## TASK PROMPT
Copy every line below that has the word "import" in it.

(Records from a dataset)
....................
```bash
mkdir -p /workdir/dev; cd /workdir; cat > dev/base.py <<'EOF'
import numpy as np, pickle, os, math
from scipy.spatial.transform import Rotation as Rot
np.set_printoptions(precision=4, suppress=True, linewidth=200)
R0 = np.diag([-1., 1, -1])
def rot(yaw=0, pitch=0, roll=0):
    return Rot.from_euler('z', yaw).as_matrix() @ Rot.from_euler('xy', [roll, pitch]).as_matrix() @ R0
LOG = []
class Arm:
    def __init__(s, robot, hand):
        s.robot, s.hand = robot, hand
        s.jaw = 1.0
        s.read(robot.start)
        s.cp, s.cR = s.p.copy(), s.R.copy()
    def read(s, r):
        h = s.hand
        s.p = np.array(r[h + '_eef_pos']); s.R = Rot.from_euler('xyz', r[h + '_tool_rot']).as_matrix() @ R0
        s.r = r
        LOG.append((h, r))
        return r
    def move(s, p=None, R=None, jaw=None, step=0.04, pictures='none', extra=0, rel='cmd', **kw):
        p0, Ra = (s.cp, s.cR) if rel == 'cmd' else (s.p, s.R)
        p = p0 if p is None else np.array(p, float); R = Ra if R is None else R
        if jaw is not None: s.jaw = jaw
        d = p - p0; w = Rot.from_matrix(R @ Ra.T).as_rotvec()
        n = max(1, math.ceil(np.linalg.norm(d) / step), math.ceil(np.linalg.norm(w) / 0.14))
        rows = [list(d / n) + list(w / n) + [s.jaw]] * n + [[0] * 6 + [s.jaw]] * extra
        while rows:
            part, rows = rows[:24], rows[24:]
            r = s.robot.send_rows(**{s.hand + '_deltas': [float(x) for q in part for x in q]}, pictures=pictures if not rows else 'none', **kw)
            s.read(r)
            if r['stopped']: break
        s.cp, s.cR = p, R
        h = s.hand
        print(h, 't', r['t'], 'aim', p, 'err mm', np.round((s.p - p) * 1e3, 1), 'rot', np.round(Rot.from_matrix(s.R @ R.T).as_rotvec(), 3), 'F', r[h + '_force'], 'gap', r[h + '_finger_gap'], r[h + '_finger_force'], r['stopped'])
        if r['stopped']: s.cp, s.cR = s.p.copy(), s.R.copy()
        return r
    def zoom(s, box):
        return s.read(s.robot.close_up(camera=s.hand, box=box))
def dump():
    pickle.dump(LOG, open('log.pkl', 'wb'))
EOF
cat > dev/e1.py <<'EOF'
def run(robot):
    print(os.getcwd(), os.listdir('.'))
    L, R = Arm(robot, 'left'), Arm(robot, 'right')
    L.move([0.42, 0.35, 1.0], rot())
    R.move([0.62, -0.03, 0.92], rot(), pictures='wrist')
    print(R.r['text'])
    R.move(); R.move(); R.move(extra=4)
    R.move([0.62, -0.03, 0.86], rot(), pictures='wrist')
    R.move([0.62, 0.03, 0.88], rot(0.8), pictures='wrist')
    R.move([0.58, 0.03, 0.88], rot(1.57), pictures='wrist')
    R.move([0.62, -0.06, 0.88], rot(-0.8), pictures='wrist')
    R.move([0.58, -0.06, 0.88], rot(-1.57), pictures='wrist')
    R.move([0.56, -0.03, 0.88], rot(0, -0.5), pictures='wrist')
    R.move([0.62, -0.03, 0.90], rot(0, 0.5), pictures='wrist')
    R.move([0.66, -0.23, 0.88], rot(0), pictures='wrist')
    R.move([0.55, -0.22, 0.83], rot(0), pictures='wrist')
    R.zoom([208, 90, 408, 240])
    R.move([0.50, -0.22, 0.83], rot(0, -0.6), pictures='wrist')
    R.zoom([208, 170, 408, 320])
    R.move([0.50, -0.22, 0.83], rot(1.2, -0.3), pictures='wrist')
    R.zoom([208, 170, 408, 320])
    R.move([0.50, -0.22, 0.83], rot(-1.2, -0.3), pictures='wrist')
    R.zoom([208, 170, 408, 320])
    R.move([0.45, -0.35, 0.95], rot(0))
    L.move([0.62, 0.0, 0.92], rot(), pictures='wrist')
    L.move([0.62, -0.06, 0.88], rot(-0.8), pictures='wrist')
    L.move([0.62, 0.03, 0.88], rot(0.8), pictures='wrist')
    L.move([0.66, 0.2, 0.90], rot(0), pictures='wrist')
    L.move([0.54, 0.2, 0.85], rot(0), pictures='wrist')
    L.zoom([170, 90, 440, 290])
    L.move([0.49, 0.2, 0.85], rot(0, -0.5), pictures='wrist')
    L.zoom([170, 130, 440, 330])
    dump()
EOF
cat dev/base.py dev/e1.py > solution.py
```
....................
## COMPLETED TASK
import numpy as np, pickle, os, math
from scipy.spatial.transform import Rotation as Rot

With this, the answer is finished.